L’ajout de coagulants (ex : argile modifiée, sels d’aluminium) provoque l’agglomération et la décantation des algues nuisibles. Cette technique est privilégiée dans des contextes contrôlés mais suscite des interrogations concernant le devenir des sédiments formés.

Méthodes biologiques

Utilisation de prédateurs ou d’antagonistes

Certains organismes (zooplancton, bactéries spéciales, macroalgues) manifestent des capacités de régulation naturelle des populations d’algues toxiques via la prédation ou la compétition. Leur introduction ou leur renforcement dans les zones affectées fait l’objet de programmes pilotes en Asie et sur le pourtour méditerranéen.

Biotechnologies émergentes

Les recherches récentes portent sur la manipulation de microbiomes aquatiques et l’édition génétique de bactéries marines antagonistes. Ces innovations visent à réguler de manière ciblée le développement des espèces nuisibles, tout en préservant l’intégrité de l’écosystème.

Stratégies écosystémiques et gestion intégrée

Réduction des apports en nutriments

Le contrôle à la source, par l’amélioration des réseaux de traitement des eaux usées et la restriction des intrants agricoles, demeure un pilier fondamental de la prévention des EAN. Les expériences menées dans diverses zones côtières démontrent que la limitation des flux azotés et phosphorés réduit la fréquence et l’intensité des efflorescences.

Surveillance et prévision

L’intégration de la télédétection satellitaire, de capteurs in situ et de modèles de prévision permet d’anticiper les épisodes d’EAN. La combinaison de données environnementales, biologiques et chimiques facilite la réaction rapide des autorités et la mise en œuvre de mesures d’urgence.

Défis opérationnels et contraintes environnementales

Malgré la diversité des méthodes évoquées, plusieurs obstacles persistent :

  • Limitations d’échelle et d’efficacité en environnement marin ouvert.
  • Risques pour la faune non ciblée et effets cumulatifs des approches chimiques.
  • Acceptabilité sociétale et réglementaire des interventions biologiques innovantes.

La nécessité d’un encadrement réglementaire strict, de protocoles d’évaluation environnementale et d’une concertation intersectorielle s’impose pour garantir la sécurité des solutions déployées.

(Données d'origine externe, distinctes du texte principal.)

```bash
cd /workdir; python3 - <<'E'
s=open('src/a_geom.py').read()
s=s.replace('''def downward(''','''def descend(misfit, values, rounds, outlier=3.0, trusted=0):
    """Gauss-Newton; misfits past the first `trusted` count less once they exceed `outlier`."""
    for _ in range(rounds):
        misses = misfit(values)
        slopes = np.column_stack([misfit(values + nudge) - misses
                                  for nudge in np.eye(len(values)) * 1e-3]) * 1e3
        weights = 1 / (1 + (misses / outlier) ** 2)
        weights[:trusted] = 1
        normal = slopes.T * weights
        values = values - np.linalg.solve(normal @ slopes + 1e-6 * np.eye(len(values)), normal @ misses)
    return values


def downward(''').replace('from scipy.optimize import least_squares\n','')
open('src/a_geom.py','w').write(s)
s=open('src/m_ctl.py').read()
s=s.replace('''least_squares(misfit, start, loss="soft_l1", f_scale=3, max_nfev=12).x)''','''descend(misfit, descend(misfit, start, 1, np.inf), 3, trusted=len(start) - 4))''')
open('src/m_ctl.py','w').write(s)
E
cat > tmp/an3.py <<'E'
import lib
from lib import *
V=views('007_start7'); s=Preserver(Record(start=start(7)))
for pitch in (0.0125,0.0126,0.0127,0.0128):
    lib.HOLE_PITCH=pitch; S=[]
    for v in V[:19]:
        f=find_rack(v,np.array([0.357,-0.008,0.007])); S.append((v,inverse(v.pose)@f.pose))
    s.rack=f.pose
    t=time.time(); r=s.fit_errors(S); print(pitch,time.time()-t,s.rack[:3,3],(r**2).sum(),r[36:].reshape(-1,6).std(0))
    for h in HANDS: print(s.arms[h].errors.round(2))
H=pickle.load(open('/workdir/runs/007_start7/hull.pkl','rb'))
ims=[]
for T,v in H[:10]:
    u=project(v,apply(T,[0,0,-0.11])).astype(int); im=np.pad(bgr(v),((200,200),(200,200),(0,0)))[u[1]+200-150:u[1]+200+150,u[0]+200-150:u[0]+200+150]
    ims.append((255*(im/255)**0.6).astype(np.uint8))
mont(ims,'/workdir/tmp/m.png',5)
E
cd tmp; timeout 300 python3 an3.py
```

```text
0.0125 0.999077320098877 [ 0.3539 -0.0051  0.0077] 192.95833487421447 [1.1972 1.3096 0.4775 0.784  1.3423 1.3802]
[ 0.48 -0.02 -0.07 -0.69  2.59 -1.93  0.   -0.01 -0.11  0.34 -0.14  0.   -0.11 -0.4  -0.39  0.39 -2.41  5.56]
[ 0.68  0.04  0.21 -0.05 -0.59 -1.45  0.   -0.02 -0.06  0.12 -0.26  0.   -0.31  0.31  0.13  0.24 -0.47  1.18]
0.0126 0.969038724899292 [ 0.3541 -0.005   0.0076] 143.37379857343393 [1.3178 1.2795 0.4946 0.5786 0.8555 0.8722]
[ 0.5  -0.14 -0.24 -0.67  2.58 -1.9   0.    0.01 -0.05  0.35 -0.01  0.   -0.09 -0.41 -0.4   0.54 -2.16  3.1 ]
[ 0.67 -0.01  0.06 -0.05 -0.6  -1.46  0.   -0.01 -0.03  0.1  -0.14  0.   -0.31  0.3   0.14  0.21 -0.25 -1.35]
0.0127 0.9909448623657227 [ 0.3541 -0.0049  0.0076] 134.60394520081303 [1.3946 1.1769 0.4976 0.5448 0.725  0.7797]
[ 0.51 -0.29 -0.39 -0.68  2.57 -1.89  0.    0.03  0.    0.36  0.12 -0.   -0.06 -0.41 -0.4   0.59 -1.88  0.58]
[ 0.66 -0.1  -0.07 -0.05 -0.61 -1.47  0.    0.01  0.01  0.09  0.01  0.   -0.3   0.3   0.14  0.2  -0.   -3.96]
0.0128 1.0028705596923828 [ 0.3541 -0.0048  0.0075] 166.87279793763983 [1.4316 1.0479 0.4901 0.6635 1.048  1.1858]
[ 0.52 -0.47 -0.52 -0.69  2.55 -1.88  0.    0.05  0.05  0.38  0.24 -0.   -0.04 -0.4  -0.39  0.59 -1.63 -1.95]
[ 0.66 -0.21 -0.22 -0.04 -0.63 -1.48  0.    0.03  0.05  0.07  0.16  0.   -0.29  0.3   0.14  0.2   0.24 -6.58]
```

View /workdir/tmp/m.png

Perspectives et recommandations

L’avenir du contrôle des EAN réside dans l’adoption de stratégies combinées, alliant prévention, surveillance proactive et intervention rapide en cas de crise. Les efforts doivent porter sur :

  • La démocratisation des outils de modélisation prédictive et de diagnostic précoce.
  • L’optimisation des dispositifs de réduction des nutriments à l’échelle des bassins versants.
  • Le développement de biotechnologies sûres, durables, et respectueuses de la biodiversité marine.

La coopération internationale et l’implication de multiples parties prenantes sont essentielles pour faire face à l’amplification prévue des EAN en lien avec le changement global.

Conclusion

La maîtrise des efflorescences algales nuisibles en milieu marin repose sur une synergie de moyens technologiques, écologiques et sociétaux. Une gestion adaptative, appuyée par une science robuste et une veille permanente, permettra non seulement de mieux contrôler les EAN, mais également de préserver la résilience et la productivité des écosystèmes marins à long terme.